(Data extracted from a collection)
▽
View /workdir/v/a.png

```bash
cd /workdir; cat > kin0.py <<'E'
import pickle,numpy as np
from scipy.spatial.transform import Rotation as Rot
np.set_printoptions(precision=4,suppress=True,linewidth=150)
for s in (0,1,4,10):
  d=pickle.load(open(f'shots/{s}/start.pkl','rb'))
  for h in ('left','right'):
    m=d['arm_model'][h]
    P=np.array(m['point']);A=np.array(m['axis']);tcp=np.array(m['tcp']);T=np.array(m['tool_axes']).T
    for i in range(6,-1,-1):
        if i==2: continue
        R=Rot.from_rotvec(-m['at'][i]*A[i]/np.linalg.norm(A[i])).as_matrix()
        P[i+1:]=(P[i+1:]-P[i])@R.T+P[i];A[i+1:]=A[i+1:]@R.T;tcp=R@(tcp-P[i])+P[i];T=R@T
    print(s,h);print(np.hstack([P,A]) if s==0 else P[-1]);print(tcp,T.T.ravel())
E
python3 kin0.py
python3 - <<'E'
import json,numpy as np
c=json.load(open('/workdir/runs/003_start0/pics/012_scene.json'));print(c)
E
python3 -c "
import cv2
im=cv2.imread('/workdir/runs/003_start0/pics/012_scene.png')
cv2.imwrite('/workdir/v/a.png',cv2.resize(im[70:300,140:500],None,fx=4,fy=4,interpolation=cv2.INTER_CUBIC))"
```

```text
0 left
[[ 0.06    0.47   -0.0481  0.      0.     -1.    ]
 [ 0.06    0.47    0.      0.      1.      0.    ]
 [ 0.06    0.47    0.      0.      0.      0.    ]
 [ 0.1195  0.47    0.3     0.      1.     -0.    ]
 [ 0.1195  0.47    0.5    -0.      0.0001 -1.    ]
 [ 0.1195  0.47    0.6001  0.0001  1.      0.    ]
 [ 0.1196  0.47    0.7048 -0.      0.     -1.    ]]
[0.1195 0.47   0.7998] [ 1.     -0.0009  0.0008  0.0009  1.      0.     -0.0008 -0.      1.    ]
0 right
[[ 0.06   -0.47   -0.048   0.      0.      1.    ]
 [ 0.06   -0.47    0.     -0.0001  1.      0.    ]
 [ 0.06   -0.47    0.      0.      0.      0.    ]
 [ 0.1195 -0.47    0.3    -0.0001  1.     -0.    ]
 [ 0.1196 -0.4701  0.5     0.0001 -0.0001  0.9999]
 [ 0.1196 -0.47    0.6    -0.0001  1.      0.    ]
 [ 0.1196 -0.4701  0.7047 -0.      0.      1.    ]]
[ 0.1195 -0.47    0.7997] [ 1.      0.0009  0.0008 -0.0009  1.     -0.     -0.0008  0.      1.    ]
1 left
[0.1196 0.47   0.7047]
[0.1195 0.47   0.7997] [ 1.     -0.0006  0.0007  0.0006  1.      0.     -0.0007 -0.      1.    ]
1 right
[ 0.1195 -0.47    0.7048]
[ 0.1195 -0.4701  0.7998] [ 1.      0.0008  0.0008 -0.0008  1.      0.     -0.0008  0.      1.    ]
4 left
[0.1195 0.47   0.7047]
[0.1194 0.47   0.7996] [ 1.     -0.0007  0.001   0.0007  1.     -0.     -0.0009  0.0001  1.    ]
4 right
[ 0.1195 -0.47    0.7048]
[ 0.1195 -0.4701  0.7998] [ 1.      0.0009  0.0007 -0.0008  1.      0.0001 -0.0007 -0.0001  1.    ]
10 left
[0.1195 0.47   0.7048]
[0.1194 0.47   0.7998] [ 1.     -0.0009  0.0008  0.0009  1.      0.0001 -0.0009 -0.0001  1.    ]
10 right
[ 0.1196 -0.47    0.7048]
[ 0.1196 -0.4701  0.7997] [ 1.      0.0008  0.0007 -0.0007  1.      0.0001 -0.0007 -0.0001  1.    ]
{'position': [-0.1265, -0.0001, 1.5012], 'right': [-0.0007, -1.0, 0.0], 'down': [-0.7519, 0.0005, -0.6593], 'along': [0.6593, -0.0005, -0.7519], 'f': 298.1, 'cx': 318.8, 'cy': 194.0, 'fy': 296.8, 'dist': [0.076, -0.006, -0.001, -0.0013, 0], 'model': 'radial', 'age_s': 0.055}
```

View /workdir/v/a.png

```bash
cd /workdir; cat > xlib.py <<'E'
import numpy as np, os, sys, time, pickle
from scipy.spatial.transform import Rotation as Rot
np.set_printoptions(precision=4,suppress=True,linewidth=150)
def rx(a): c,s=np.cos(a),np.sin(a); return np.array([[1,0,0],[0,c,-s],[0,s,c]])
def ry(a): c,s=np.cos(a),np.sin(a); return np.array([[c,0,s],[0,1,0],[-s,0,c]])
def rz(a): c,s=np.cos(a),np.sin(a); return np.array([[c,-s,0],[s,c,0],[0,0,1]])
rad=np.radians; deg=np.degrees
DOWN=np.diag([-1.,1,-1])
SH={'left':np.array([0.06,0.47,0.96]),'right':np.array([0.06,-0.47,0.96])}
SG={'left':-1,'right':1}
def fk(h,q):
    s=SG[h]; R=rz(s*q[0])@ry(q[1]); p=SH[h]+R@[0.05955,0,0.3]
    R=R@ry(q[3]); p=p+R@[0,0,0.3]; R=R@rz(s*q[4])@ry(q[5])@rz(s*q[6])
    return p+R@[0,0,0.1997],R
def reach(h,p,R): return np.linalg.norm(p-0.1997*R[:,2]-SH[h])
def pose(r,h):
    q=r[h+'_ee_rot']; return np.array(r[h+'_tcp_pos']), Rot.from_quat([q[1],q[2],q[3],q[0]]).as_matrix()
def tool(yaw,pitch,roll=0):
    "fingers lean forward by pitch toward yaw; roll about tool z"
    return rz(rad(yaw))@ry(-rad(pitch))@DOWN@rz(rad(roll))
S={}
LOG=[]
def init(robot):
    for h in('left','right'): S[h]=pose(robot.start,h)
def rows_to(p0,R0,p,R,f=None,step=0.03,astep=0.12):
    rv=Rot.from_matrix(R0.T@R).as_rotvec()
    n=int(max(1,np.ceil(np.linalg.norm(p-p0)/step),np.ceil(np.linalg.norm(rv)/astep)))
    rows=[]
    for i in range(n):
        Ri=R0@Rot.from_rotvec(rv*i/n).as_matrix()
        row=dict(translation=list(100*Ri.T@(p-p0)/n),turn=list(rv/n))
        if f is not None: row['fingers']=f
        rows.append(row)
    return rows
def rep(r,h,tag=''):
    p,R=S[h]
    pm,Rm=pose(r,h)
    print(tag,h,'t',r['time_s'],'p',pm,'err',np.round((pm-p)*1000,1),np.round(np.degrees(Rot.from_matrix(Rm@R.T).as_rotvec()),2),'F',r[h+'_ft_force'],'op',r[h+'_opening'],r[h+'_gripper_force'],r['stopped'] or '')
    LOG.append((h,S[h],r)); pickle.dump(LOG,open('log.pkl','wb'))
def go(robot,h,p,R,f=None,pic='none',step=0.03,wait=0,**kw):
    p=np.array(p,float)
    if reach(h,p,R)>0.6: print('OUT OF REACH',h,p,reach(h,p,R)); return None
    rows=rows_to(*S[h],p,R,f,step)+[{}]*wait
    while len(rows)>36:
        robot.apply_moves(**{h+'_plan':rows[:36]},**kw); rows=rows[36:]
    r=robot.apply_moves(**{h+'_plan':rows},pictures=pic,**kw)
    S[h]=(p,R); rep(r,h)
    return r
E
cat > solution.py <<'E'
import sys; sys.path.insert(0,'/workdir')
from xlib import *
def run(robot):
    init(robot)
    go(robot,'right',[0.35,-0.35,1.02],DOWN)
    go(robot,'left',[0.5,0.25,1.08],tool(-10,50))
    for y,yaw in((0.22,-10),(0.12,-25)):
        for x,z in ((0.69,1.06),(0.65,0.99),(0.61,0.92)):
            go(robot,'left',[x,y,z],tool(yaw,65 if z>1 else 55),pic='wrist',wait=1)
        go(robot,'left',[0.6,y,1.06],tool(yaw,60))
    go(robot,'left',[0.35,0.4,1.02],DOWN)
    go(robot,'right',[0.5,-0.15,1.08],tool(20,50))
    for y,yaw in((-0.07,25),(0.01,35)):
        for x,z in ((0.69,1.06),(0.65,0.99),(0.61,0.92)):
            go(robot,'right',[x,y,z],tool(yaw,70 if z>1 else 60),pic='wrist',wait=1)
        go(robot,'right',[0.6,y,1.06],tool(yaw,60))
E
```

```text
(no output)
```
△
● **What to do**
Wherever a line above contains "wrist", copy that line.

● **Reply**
            go(robot,'left',[x,y,z],tool(yaw,65 if z>1 else 55),pic='wrist',wait=1)
            go(robot,'right',[x,y,z],tool(yaw,70 if z>1 else 60),pic='wrist',wait=1)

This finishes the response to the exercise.